Question 1170982
To solve this problem, we need to use the Poisson distribution, which models the probability of a given number of events occurring in a fixed interval of time or space if these events occur with a known average rate and independently of the time since the last event.

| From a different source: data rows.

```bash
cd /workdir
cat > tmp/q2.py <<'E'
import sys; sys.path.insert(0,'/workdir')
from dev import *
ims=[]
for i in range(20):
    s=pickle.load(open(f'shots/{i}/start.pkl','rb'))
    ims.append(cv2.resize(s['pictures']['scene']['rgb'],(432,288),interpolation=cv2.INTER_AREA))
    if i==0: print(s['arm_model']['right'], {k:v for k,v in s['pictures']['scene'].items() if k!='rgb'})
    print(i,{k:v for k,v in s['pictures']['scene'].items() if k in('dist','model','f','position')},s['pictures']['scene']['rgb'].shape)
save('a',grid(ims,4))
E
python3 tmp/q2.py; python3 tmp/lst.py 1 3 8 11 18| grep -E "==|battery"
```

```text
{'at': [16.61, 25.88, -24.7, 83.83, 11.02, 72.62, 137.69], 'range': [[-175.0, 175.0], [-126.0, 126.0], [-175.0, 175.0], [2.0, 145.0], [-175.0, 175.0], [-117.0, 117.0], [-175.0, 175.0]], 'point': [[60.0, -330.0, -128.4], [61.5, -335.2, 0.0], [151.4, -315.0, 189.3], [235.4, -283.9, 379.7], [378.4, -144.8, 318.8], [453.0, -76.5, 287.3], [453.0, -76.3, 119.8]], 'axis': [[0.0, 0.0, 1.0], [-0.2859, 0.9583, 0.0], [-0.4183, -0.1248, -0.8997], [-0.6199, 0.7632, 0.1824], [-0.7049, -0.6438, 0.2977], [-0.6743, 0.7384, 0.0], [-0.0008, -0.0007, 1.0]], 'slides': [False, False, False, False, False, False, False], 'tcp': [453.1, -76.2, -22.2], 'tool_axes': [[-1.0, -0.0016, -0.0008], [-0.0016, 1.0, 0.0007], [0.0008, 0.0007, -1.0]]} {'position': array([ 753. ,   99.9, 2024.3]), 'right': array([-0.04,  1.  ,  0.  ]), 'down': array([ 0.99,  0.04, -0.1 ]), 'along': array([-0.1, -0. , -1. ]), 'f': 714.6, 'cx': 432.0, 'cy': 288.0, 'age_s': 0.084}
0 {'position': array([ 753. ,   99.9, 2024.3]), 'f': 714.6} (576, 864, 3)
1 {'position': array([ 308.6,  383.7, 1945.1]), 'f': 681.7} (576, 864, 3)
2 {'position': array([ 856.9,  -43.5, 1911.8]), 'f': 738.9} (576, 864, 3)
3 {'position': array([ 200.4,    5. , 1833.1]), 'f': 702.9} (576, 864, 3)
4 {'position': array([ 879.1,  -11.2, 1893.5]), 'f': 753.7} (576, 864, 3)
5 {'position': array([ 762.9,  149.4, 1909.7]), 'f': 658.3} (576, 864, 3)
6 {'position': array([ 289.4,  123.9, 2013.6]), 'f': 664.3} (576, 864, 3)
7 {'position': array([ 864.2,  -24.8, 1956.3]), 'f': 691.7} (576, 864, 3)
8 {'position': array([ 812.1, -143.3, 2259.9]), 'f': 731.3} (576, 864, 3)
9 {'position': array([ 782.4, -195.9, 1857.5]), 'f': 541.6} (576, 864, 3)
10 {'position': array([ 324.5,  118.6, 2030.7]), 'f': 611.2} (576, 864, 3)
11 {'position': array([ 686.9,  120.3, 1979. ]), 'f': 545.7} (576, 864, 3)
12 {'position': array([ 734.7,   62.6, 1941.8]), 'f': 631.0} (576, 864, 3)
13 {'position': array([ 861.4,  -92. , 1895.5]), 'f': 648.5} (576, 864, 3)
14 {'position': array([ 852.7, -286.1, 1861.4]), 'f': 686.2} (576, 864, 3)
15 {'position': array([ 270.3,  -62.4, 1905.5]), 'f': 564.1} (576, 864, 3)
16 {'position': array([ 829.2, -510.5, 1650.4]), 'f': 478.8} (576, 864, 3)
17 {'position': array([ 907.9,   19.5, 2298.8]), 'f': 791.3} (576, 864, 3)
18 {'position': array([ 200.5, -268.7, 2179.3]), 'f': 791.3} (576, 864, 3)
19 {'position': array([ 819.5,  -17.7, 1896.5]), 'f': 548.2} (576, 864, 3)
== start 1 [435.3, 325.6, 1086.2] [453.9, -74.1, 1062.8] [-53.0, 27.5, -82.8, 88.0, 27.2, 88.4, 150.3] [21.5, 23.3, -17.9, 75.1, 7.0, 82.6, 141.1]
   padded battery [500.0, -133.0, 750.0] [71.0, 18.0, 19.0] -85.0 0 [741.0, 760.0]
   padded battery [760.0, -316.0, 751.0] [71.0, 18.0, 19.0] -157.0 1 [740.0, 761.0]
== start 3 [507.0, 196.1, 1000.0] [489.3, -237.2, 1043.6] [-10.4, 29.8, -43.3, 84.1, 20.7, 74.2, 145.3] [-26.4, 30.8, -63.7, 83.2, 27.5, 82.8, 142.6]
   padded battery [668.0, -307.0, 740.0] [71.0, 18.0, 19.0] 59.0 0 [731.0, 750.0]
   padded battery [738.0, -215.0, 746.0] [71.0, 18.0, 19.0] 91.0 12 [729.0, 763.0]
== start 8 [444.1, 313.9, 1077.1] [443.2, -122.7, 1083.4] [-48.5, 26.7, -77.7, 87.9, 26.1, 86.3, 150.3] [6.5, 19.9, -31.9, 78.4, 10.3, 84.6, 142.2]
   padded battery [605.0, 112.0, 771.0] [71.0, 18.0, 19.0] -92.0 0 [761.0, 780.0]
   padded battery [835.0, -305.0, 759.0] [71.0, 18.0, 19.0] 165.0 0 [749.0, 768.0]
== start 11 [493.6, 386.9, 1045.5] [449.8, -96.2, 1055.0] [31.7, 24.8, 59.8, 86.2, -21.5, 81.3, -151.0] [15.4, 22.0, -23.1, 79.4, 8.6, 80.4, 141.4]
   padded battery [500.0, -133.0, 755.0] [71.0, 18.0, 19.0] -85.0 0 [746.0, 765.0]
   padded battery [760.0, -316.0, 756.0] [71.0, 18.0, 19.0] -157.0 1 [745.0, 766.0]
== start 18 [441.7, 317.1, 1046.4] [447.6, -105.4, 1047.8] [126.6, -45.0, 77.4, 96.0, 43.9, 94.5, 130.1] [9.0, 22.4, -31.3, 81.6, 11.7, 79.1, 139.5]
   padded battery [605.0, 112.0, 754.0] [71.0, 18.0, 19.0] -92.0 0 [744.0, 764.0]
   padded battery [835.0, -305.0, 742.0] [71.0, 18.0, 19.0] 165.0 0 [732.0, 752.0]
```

**1. Define the Parameters:**

* **Average rate (λ):** 2 calls per hour
* **Time interval:** 1 hour

**2. Poisson Probability Formula:**

The probability of observing *k* events in a given interval is:

P(X = k) = (e^(-λ) * λ^k) / k!

Where:

* P(X = k) is the probability of k events occurring
* e is Euler's number (approximately 2.71828)
* λ is the average rate of events
* k is the number of events
* k! is the factorial of k

**3. Calculate Probabilities:**

We want to find the probability of missing different numbers of calls. We'll calculate the probabilities for a few values of k:

* **Probability of missing 0 calls (k = 0):**

    P(X = 0) = (e^(-2) * 2^0) / 0! = (e^(-2) * 1) / 1 ≈ 0.1353

* **Probability of missing 1 call (k = 1):**

    P(X = 1) = (e^(-2) * 2^1) / 1! = (e^(-2) * 2) / 1 ≈ 0.2707

* **Probability of missing 2 calls (k = 2):**

    P(X = 2) = (e^(-2) * 2^2) / 2! = (e^(-2) * 4) / 2 ≈ 0.2707

* **Probability of missing 3 calls (k = 3):**

    P(X = 3) = (e^(-2) * 2^3) / 3! = (e^(-2) * 8) / 6 ≈ 0.1804

* **Probability of missing 4 calls (k = 4):**

    P(X = 4) = (e^(-2) * 2^4) / 4! = (e^(-2) * 16) / 24 ≈ 0.0902

* **Probability of missing 5 calls (k = 5):**

    P(X = 5) = (e^(-2) * 2^5) / 5! = (e^(-2) * 32) / 120 ≈ 0.0361

**4. Interpretation**

Ms. Alia Kobi can use these probabilities to understand the likelihood of missing different numbers of calls during her lunch break. For example:

* There's about a 13.53% chance she'll miss no calls.
* There's about a 27.07% chance she'll miss one call.
* There is about a 27.07% chance she will miss 2 calls.
* There is about a 18.04% chance she will miss 3 calls.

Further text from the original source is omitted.